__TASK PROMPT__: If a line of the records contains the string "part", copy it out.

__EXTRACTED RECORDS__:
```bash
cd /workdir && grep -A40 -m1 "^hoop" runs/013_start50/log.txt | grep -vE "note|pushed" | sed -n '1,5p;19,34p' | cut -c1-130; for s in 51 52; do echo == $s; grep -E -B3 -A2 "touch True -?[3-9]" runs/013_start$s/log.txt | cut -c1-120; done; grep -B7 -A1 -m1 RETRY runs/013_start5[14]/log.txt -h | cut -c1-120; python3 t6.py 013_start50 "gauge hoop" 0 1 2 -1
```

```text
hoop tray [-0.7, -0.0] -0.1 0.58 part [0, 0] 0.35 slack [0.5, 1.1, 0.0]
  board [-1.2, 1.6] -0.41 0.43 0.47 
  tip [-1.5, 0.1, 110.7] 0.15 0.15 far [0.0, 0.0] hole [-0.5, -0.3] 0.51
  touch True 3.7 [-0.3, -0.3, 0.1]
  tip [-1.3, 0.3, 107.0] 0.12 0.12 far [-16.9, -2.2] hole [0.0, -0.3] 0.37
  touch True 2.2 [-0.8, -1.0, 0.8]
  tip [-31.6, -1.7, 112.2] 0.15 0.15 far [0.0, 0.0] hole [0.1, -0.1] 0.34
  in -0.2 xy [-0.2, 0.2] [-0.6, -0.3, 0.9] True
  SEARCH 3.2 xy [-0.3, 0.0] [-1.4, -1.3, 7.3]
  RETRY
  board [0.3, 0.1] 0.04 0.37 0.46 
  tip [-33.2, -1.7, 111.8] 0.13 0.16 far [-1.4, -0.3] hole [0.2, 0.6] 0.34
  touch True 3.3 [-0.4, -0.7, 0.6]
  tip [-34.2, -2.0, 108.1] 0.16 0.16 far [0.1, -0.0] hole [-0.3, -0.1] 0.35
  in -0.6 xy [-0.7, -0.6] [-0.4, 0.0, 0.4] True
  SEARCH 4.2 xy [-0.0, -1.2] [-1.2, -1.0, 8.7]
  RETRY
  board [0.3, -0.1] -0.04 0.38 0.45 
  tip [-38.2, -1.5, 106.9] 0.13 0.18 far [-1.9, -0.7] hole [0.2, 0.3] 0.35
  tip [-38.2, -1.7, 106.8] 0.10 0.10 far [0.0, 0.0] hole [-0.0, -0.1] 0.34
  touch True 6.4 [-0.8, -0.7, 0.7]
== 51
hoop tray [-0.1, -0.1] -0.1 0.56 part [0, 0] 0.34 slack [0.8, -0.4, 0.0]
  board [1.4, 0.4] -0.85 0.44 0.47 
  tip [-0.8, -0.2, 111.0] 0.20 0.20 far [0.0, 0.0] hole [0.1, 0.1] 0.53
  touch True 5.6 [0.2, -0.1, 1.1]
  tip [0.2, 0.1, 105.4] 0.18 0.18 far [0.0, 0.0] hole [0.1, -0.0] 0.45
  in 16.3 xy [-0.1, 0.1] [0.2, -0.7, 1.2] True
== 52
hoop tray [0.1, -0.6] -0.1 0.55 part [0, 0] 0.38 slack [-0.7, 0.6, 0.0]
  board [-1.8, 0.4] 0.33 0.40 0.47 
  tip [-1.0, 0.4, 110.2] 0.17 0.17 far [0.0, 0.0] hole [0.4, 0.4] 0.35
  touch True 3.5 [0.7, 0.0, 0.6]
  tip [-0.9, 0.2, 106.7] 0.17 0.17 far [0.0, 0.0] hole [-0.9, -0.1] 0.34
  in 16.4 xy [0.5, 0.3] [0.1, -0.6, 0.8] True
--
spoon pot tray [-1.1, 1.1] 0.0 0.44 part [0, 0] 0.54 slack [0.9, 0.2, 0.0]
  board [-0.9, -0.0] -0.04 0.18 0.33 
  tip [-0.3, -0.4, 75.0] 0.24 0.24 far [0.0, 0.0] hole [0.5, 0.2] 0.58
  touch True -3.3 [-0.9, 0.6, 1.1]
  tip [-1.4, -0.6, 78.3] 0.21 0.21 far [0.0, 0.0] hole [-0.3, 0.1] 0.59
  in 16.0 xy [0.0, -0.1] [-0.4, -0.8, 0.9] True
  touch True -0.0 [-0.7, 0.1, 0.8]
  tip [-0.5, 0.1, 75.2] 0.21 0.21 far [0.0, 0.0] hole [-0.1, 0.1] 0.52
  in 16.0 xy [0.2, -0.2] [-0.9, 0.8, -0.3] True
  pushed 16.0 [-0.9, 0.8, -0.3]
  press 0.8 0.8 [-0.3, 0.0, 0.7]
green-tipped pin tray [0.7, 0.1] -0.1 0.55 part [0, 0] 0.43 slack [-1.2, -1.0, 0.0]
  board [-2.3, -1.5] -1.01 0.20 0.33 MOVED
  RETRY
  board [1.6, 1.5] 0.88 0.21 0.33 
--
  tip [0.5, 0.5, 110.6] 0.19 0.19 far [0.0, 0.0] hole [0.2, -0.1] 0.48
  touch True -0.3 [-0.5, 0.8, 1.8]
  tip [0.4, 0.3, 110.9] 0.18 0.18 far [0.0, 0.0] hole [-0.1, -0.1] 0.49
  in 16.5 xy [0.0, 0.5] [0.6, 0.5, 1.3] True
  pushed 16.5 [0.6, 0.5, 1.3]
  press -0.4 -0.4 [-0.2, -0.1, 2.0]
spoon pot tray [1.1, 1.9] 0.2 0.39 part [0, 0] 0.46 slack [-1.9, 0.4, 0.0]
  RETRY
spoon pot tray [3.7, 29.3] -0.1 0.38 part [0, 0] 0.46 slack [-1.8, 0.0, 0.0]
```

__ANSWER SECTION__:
hoop tray [-0.7, -0.0] -0.1 0.58 part [0, 0] 0.35 slack [0.5, 1.1, 0.0]
hoop tray [-0.1, -0.1] -0.1 0.56 part [0, 0] 0.34 slack [0.8, -0.4, 0.0]
hoop tray [0.1, -0.6] -0.1 0.55 part [0, 0] 0.38 slack [-0.7, 0.6, 0.0]
spoon pot tray [-1.1, 1.1] 0.0 0.44 part [0, 0] 0.54 slack [0.9, 0.2, 0.0]
green-tipped pin tray [0.7, 0.1] -0.1 0.55 part [0, 0] 0.43 slack [-1.2, -1.0, 0.0]
spoon pot tray [1.1, 1.9] 0.2 0.39 part [0, 0] 0.46 slack [-1.9, 0.4, 0.0]
spoon pot tray [3.7, 29.3] -0.1 0.38 part [0, 0] 0.46 slack [-1.8, 0.0, 0.0]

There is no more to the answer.